GST on Purchase & Sale of Second Hand Goods Margin Scheme: There is definitely a requirement to defines the rules for the purchase and sale of second-hand goods. For example, a car is purchased by Mr. Khanna for Rs. 15 lakhs, and it comprises a GST amount of Rs.4.2 lakhs. Now, if he resells it after four years for Rs. 6 lakhs, then if GST is imposed on such Rs. 4.2 lakh, then it leads to double taxation.
Thus, the Margin scheme is made available by the government to handle such circumstances.
Margin scheme under GST benefits in avoiding double taxation on the supply of goods that already taxed. Under the Margin Scheme, the seller or the supplier of the goods can calculate the difference between the value of the purchase value of the goods received by the customer and supplied seller.
Typically, as per valuation rules, GST is imposed on the original transaction value of the supply of the goods. However, regarding second-hand goods, an individual dealing in such goods may be permitted to pay tax on the margin. If there is no margin, then on such a transaction, there will be no imposed payable GST. This is the base of the GST margin scheme.

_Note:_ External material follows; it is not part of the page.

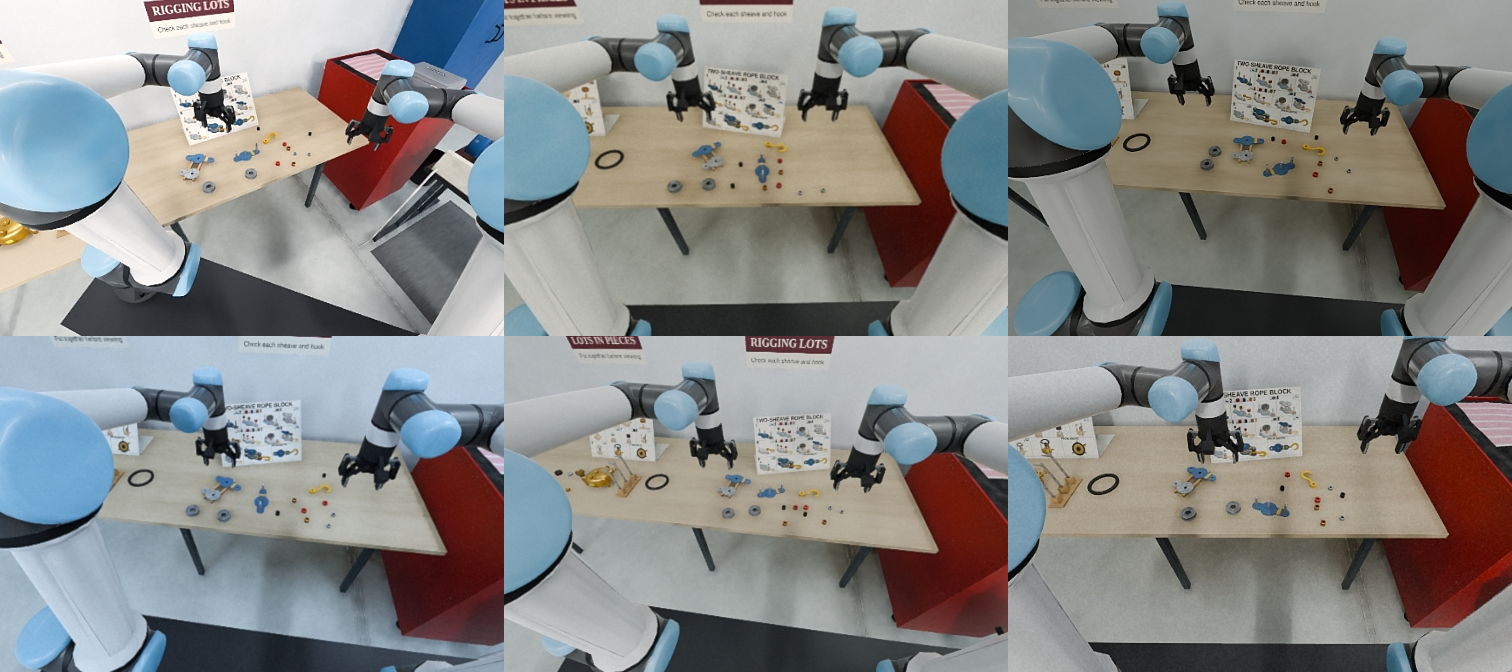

The scheme’s main objective is to evade double taxation as the goods that once borne the incidence of tax usually re-enter India’s supply and economic supply chain.
Such a scheme is relevant only when there is minor processing or no change in the goods. Such a scheme can-not be applied if there is a variation in the nature of goods. GST applies to the whole amount only when there is a change in nature.
For example, a jeweller purchases a gold chain and then melts it to make a ring, then tax is imposed on the whole amount, not on the margin amount.
It will be ignored only if the sales price less purchase price is negative. For example, if a dealer purchases two cars, in which he earns a profit of Rs. 60,000 in one and cause a loss of Rs. 30,000 on the second one. The dealer, in such a case, has to pay tax on Rs. 60,000 only.
The same shall be part of the margin and added to the value of goods in case of any other added value through refurbishing, repair, reconditioning, etc.
If the second-hand dealer is not selling or purchasing goods but acting as an agent to find the buyer for a seller, then such scheme will be in-applicable to such dealer. The rate of 18% GST is applicable on the received commission by the dealer, either from the buyer or from the seller.
If a dealer from another registered dealer purchases second-hand goods, GST is secured by the selling dealer. As per standard ITC rules, the GST paid by purchasing dealer is allowed as an input tax credit to the individual.
The dealer selling the particular good is required to pay GST, not on the total value, instead of on the margin amount.
The dealer is payable for the tax on his margin only if the person is selling the second-hand goods to a customer. GST amount and GST rate are to be presented in the invoice. Therefore, the margin amount of the seller can be determined from the purchase of goods. And for obvious reasons, no seller wants to let the purchaser know his margin.
In Repossession Case, Value of Purchase From Defaulting Borrower
The purchase price (of second-hand goods dealer) will be calculated as Original Purchase price less five percentage points for every quarter or part in the case of goods that are repossessed from the defaulting borrower.
The GST rates to be implemented to used goods would be the same as if they were new goods since there is no distinction between new goods and second-hand goods under GST Law. For example, if a 28% GST rate is relevant on a car, then on the selling of the second-hand car, also 28% GST rate is applicable.